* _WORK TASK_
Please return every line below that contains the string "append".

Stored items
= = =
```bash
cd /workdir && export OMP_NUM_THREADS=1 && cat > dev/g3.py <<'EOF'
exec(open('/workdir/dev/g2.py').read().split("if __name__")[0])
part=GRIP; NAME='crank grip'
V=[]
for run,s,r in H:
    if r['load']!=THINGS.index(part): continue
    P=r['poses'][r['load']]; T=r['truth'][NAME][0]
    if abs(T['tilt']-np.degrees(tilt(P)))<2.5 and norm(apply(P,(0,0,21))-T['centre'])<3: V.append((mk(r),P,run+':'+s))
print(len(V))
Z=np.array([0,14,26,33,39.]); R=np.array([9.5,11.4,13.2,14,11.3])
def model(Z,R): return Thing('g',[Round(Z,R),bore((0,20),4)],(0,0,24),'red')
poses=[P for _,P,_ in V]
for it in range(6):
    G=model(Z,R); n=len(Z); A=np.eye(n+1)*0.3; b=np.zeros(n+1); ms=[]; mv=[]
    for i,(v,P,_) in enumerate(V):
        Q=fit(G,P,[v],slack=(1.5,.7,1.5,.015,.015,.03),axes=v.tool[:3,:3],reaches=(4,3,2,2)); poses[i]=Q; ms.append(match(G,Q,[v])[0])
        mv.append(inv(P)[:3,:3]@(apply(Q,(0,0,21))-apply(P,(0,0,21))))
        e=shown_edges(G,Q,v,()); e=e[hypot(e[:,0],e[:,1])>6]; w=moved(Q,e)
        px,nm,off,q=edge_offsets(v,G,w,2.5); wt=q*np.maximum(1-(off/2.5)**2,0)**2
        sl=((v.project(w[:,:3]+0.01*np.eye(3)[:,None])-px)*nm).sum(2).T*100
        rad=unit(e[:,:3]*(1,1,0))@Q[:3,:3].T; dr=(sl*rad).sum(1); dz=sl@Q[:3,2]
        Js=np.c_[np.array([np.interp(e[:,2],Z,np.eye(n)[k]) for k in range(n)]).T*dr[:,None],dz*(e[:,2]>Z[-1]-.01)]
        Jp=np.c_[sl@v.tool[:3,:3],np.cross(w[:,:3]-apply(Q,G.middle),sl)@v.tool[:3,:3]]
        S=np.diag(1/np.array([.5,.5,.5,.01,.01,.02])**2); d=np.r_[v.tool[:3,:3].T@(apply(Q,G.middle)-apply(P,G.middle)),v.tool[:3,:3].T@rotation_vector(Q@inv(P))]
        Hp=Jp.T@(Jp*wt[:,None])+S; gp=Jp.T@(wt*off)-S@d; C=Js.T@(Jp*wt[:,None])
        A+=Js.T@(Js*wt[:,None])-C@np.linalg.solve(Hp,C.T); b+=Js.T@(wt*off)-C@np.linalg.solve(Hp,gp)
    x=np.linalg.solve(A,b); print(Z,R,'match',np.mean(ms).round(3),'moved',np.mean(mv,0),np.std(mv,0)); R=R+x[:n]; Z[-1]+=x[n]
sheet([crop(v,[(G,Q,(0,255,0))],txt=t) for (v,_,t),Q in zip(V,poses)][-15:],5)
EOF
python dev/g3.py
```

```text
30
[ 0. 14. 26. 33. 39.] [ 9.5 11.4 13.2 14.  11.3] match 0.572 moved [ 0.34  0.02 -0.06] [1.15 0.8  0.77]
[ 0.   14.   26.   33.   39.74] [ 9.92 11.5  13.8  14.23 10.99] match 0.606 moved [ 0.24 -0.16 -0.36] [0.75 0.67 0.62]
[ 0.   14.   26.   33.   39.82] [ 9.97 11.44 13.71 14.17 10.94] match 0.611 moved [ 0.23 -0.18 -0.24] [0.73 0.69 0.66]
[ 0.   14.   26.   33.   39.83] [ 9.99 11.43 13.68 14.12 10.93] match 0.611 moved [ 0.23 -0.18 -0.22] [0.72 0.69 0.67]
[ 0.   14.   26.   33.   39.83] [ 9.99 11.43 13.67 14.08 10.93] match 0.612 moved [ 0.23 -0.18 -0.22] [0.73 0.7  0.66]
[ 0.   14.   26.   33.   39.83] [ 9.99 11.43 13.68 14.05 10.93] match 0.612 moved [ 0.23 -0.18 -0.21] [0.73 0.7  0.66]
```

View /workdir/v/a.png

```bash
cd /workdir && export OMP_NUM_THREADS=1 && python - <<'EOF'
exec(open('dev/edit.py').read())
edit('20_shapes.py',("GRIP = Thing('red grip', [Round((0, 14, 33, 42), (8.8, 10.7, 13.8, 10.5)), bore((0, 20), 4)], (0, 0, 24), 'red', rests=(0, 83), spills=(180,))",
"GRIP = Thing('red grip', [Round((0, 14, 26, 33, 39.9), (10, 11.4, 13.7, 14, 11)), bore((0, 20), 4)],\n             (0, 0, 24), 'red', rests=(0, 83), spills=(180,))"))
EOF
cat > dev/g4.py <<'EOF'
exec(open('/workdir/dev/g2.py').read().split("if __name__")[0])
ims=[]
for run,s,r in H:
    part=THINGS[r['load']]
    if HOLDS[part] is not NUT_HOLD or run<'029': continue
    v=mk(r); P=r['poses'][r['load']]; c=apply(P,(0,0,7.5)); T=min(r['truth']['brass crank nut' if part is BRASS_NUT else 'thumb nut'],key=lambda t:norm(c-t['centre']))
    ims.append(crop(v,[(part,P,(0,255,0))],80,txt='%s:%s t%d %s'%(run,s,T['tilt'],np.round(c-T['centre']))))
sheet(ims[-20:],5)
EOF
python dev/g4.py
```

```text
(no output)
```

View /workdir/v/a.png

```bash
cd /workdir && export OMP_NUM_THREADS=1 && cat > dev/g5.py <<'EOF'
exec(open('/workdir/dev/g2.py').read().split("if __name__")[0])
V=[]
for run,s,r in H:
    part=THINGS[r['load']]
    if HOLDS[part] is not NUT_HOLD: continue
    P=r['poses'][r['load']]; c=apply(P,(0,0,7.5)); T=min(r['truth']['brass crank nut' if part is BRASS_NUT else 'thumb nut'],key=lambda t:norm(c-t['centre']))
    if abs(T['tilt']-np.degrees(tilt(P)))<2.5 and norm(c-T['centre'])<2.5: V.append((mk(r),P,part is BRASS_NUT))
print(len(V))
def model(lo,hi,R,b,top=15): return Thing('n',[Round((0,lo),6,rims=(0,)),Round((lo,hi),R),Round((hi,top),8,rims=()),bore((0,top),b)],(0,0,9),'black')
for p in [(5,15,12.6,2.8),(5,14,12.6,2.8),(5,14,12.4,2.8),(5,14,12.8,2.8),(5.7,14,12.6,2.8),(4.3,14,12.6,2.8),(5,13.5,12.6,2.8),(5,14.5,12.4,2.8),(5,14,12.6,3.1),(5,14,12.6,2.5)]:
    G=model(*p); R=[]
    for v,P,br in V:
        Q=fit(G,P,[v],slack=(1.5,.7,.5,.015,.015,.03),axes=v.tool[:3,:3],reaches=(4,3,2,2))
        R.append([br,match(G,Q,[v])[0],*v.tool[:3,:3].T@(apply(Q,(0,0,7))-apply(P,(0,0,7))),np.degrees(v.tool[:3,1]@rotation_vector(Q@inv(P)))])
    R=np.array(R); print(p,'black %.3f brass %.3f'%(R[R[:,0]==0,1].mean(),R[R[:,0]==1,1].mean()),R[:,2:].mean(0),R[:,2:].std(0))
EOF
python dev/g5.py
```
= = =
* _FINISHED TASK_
    if abs(T['tilt']-np.degrees(tilt(P)))<2.5 and norm(apply(P,(0,0,21))-T['centre'])<3: V.append((mk(r),P,run+':'+s))
        Q=fit(G,P,[v],slack=(1.5,.7,1.5,.015,.015,.03),axes=v.tool[:3,:3],reaches=(4,3,2,2)); poses[i]=Q; ms.append(match(G,Q,[v])[0])
        mv.append(inv(P)[:3,:3]@(apply(Q,(0,0,21))-apply(P,(0,0,21))))
    ims.append(crop(v,[(part,P,(0,255,0))],80,txt='%s:%s t%d %s'%(run,s,T['tilt'],np.round(c-T['centre']))))
    if abs(T['tilt']-np.degrees(tilt(P)))<2.5 and norm(c-T['centre'])<2.5: V.append((mk(r),P,part is BRASS_NUT))
        R.append([br,match(G,Q,[v])[0],*v.tool[:3,:3].T@(apply(Q,(0,0,7))-apply(P,(0,0,7))),np.degrees(v.tool[:3,1]@rotation_vector(Q@inv(P)))])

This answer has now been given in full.